ゴットンゴットン、路面電車はうさたちを乗せて函館の町を進んで行きマチタ。終点の『函館ドック前』より一つ手前の『大町』でタケちゃんは電車から降りて。

「また後で、じゃあ」

 プリントアウトちた地図を手に、ハコダテの模型店を攻めに行かれまちた。ま・ダテを愉しんでいただければサイワイでし。うさといこまん、かまたんに凪しゃんは終点に、到着~。ぽてんと降りて、運転手しゃんバイバイでし。んー、お天気はいいし、でも風は涼しいし、明るい昼下がりキモチイイ、でしぃ~!

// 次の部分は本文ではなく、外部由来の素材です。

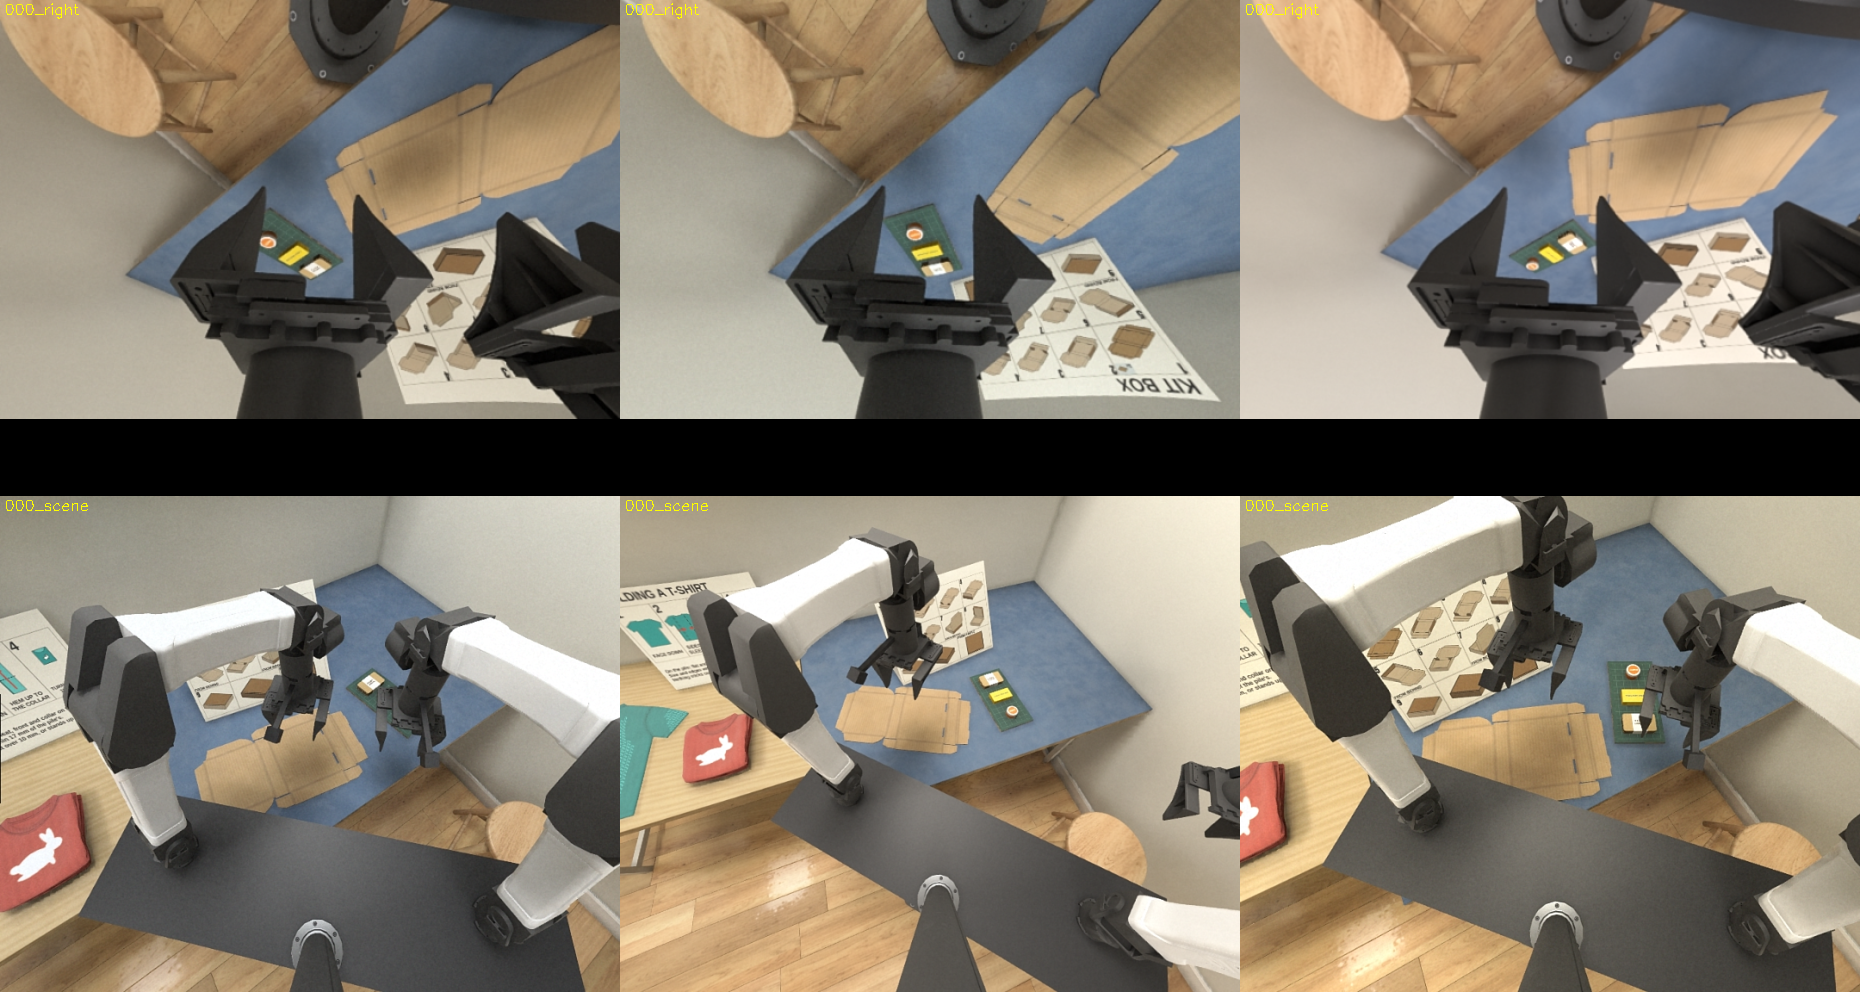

 海に背中を向けてうさぎ一行は坂をてくてく、歩いてゆきましの。ねぇかまたん大丈夫?お腰がイタイタになったらしゅぐに言ってね。うさタクシーを拾ってきてあげるからね。

「大丈夫です。最近は調子いいんですよー」

 と、凛々しくユったかまたんの前になり後になり、うさたちは歩いて行きまし。外紺人墓地へと向かうなだらかな坂デシ。途中にはひーちゃんの戒名をつけたという話もある称名寺や、エキゾチックな建物の並ぶ元町へ折れる道もありまちた。ふぅ、いこまん、思い出しましねぇ、二年前のことを♪

「ああ、教会を二人揃ってラブホだと思った、あのことね?」

 ん、しょうでしの。ハコダテ山のロープウェイから見えたお派手なロシア正教の教会を、うさぎ一座はラブホだと信じ込んでまちたの。うう、うさって俗なうさうさぎ、でしぃ~。

「いいなぁ。ロシア正教の教会って遠いんですか?見てみたいです」

 と、仰ったのはハコダテがはじめてのかまこしゃま。わろちくってよ、かまたん。帰りに横手に折れて見に行きまちょう。坂を下りたり登ったりしゅるんじゃなく、横に貫通ちていくことになるから、しょんなに大変でもないと思いまーし!

 ぽてぽて、ゆっくり歩いて二十分もかからずに、外国人墓地に到着いたちまちた。うさぎ思うに『函館どっく前』は駅自体、かなりの高台にあるんじゃないかな。海を見渡す景色のよさの割りに、しょんなに坂道を辛くのぼりはしましぇんでちぃたの。ヤワな凪しゃんがヘタレなかった程度でちたから。

トコトコミ墓場の中で『カフェテリア・モーリエ』は営業ちていまちいた。

 わぁーい!二年前の雪辱、でーし!

 うさぎは墓場の石畳をトコトコ、駆け下りて行きまし。左右はお墓でし。十字架でもお墓には違いありましぇん。基本的には『キリシタン』しゃんのお墓で、日本人も眠っていらっしゃるよーデチタ。でも古い外国のシトのお墓もありましの。故郷を離れて遠い港町にネムネムしゅる人たちは帰りたかっただろぉなぁ。眠って居る方を待っていたシトも居たでちょうにね。

「待つ甲斐も なくてきえけり 梅雨の月」

 凪しゃんが呟いた佐藤の彦ちゃんの句が、見渡す海の彼方に流れて行きマシ。彦ちゃんがこの地で亡くなった義弟・ひーちゃんを偲んで詠ったおウタでし。待ってくりていた故郷にひーちゃんは帰れなかったけれど、でも、不幸せじゃなかったでしぃよネ。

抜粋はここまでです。